The administration office on Mechis III was at the top rotunda of a gleaming crystal and durasteel tower, providing a view across the industrial wasteland. The corporation thought that managerial offices were supposed to tower high above other buildings, but otherwise its height served no purpose.

Inside an office filled with plush furniture, entertainment devices, and scenic images of tourist spots that no Mechis III administrator had ever seen, Hekis Durumm Perdo Kolokk Baldikarr Thun—the current administrator—twiddled his fingers and waited for his beloved afternoon summary report.

Though operations on Mechis III virtually never changed, and every day the afternoon report listed the same production numbers, the same lists of quotas fulfilled, the same quantities of droids shipped, Administrator Hekis looked at each report with a studied interest. He took his job very seriously. It weighed heavy on a man to know that he lorded over one of the most important commercial centers in the industrialized galaxy—even if he was only one of seventy-three humans on the entire planet.

During each work shift he attended to his job diligently hunched over his desk; in the evenings, back in his private quarters, he spent most of his relaxation hours waiting for the next shift to begin and to relieve the onerous burden of free time. At every opportunity Hekis sent reports back to company superiors, to Imperial inspectors, and to commercial scouts, anyone he could think of. Every time he felt underappreciated or insignificant in the grand scheme of things, Hekis Durumm Perdo Kolokk Baldikarr Thun indulged himself by adding another mythical title to his name so that when he signed documents with a flourish, the signature looked more and more impressive.

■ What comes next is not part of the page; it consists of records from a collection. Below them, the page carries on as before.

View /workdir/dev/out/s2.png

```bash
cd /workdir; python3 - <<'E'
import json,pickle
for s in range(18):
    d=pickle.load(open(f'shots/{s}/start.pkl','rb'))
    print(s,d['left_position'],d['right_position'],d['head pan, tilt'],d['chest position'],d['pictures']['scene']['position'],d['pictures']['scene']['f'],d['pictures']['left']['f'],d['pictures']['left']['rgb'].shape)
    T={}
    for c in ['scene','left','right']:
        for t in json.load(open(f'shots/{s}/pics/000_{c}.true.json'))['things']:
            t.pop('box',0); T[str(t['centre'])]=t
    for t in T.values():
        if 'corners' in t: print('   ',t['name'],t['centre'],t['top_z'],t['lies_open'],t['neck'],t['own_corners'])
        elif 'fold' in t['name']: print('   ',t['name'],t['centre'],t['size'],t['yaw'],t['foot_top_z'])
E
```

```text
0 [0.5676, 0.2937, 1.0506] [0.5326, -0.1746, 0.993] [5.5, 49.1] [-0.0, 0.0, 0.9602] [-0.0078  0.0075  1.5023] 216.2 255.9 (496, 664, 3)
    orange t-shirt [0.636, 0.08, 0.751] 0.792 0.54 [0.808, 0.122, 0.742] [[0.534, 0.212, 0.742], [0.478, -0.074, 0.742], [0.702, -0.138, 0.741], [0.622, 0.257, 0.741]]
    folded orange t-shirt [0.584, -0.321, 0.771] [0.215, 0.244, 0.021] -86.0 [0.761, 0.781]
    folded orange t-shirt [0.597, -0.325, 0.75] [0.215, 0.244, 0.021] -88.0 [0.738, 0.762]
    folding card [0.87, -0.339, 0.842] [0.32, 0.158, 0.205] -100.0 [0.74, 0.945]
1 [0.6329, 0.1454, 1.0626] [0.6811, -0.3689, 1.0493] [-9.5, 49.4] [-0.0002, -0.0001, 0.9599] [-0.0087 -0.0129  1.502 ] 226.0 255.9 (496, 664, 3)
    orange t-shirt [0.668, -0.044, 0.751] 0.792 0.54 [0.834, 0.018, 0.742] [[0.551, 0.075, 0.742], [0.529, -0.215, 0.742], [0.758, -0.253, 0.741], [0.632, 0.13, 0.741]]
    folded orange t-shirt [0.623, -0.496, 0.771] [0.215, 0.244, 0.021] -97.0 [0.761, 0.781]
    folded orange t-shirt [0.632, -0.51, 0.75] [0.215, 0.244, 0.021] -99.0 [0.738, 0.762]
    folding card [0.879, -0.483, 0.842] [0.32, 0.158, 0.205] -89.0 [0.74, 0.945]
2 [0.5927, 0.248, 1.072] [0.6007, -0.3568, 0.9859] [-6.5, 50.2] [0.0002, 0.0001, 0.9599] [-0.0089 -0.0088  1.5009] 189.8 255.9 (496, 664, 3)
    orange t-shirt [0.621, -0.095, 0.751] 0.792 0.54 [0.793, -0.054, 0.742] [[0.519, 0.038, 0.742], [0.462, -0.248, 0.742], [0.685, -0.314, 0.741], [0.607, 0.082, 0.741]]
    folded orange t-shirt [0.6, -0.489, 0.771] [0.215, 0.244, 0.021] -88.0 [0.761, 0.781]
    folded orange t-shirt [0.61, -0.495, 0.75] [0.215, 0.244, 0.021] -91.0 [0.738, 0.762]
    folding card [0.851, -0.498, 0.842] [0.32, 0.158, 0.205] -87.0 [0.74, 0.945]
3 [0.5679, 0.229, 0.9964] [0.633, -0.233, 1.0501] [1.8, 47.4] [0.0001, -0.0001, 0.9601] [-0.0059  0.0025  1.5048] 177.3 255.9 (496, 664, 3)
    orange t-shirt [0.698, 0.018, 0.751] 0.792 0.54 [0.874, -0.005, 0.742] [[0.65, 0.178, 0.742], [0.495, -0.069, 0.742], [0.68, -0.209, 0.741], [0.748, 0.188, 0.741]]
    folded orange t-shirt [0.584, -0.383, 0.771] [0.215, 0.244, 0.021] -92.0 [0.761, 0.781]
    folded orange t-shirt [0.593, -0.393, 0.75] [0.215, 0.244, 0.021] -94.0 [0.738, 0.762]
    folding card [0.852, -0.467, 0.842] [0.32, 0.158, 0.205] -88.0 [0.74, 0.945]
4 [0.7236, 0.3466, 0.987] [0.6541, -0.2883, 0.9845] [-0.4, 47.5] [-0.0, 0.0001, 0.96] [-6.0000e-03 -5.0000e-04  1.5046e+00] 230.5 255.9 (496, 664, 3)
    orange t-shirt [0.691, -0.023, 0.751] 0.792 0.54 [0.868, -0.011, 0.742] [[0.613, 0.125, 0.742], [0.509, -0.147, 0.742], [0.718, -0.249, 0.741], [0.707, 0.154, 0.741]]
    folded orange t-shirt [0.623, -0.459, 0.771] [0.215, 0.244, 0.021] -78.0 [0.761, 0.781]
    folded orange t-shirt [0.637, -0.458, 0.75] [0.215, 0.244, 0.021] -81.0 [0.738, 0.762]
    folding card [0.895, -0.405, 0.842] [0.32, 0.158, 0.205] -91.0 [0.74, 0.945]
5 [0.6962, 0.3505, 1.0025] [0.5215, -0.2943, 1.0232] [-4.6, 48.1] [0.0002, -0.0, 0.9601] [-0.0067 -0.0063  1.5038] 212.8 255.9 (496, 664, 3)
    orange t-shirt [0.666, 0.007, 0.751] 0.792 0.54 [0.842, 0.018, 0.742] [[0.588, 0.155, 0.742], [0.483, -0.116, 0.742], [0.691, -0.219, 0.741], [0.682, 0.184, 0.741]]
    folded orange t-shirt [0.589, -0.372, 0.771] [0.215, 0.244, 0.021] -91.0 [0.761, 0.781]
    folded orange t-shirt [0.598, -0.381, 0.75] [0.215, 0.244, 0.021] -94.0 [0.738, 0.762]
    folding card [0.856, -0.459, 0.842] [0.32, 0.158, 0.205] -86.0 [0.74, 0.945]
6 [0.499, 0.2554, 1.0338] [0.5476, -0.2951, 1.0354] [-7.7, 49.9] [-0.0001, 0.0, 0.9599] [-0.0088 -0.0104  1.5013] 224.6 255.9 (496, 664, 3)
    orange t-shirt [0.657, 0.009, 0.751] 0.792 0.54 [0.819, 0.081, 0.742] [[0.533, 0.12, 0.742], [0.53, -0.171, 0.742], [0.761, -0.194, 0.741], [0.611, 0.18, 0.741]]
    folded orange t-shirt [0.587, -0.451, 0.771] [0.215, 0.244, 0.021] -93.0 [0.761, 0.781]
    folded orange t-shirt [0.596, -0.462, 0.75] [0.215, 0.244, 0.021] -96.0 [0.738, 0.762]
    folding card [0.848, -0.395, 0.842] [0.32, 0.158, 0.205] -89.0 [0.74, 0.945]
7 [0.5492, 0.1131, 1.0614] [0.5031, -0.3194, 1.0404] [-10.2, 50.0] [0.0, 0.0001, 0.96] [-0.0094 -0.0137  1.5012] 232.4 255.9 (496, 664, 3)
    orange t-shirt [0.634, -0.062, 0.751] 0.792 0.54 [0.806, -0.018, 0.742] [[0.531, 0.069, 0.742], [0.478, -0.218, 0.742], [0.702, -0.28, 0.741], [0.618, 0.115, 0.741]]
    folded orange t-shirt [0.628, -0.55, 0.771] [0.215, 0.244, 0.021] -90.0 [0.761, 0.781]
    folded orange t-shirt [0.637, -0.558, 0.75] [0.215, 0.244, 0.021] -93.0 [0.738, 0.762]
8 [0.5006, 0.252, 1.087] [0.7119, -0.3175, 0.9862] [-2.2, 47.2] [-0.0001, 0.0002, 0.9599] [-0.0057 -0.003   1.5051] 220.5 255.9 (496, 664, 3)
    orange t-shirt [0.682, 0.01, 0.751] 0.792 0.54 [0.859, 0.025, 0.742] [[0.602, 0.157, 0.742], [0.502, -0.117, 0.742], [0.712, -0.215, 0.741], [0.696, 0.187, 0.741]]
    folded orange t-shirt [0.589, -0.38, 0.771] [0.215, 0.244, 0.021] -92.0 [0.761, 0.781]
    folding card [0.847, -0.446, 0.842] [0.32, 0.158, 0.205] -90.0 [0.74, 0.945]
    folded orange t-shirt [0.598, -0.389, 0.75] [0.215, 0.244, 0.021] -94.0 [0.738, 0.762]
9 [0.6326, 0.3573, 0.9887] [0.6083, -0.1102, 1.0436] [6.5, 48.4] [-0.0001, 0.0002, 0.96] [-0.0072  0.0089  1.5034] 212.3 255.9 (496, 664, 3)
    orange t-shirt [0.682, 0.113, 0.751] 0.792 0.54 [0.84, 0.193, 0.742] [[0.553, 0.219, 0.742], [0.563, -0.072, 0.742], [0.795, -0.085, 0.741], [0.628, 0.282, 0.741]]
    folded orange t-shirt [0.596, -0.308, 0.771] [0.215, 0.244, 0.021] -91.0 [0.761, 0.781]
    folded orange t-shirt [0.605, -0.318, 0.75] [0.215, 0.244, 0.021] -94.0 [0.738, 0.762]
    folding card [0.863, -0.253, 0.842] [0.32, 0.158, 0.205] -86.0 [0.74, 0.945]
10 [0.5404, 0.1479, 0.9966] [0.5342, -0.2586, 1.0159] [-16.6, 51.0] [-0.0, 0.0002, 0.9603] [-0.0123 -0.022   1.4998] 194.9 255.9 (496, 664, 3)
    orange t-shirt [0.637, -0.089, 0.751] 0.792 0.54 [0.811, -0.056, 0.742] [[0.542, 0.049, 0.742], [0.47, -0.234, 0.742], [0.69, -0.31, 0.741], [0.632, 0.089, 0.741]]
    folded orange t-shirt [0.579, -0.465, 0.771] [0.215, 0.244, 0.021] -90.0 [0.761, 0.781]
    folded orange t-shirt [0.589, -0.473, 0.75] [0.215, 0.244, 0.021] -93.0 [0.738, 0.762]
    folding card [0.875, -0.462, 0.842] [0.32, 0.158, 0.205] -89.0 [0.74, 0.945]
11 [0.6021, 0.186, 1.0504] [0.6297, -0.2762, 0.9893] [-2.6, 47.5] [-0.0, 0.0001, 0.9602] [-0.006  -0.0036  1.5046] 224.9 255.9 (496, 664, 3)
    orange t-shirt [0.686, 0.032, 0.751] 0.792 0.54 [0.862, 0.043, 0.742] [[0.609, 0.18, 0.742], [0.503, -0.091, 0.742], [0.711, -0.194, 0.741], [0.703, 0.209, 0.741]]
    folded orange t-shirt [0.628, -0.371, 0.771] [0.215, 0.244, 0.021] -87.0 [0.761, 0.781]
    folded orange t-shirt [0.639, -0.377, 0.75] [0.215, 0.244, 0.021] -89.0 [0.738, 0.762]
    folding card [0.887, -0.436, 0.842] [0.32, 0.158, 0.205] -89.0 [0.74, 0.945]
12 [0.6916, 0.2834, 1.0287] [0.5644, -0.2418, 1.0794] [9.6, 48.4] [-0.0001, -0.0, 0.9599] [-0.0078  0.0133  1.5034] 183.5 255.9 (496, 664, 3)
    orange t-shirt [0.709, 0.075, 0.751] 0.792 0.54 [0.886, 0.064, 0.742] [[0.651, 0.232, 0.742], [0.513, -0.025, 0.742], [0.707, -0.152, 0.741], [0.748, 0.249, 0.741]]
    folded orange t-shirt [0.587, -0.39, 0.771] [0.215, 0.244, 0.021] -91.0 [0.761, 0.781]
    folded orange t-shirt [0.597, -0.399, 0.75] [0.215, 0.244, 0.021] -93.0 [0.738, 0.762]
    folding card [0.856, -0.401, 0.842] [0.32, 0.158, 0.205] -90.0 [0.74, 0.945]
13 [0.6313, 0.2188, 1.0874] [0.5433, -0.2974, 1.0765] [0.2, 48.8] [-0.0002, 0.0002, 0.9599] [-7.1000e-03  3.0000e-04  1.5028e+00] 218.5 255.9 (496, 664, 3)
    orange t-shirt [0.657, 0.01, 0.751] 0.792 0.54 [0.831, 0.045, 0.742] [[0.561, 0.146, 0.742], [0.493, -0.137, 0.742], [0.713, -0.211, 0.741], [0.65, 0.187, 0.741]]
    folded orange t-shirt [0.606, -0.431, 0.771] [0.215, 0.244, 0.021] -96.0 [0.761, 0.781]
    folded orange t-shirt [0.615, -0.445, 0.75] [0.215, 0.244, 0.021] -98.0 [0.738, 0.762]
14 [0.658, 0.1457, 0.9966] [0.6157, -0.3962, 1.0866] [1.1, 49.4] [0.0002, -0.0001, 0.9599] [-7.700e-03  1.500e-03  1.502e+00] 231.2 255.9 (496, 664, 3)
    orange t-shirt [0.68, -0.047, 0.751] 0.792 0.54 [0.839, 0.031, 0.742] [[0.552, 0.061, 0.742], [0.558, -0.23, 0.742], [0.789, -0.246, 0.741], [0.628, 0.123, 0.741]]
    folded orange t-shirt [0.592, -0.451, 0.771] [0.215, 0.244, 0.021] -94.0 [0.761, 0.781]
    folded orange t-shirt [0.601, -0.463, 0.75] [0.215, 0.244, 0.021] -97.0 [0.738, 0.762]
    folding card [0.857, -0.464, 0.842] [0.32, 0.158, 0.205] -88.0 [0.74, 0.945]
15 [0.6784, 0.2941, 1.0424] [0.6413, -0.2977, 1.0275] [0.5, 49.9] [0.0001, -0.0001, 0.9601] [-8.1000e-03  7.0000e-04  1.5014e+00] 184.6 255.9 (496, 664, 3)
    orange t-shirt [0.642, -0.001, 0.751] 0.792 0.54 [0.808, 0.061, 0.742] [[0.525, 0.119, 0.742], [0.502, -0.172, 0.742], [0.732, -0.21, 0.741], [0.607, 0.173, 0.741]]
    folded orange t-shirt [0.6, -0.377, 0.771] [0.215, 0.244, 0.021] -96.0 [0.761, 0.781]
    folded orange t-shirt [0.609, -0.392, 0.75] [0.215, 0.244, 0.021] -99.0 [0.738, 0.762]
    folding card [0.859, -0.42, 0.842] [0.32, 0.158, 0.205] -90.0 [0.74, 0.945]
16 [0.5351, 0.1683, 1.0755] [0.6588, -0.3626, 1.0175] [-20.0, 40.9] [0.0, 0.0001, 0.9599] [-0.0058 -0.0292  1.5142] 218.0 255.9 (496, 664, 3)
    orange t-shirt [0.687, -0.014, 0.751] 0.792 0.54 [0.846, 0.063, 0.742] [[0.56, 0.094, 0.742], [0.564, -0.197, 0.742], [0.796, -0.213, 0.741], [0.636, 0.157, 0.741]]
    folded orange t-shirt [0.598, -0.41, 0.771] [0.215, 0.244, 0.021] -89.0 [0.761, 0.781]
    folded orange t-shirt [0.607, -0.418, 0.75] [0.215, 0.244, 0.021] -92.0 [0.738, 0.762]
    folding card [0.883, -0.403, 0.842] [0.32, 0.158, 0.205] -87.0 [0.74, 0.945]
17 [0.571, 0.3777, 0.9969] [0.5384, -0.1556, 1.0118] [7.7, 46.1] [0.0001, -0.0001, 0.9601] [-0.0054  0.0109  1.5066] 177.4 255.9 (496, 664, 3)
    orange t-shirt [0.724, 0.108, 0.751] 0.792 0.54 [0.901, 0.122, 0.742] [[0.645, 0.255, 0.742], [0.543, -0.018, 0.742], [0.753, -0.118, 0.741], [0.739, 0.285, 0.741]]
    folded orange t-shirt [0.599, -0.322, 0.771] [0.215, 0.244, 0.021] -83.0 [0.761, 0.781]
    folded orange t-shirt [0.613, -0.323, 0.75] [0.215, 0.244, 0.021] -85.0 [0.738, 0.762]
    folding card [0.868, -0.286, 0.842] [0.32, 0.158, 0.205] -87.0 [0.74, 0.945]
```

He studied his chronometer—manufactured on Mechis III, of course—and knew that the high point of the afternoon had arrived. Exactly on time, his silver-plated administrative droid Threedee-Fourex bustled in, carrying a tray in one hand and a datapad in the other. “Your afternoon tea, sir,” Threedee-Fourex said.

“Ah, thank you,” Hekis answered, rubbing his spidery hands together and taking the delicate shell-resin cup filled with the steaming liquid. He sipped it, closing his muddy brown eyes in delight.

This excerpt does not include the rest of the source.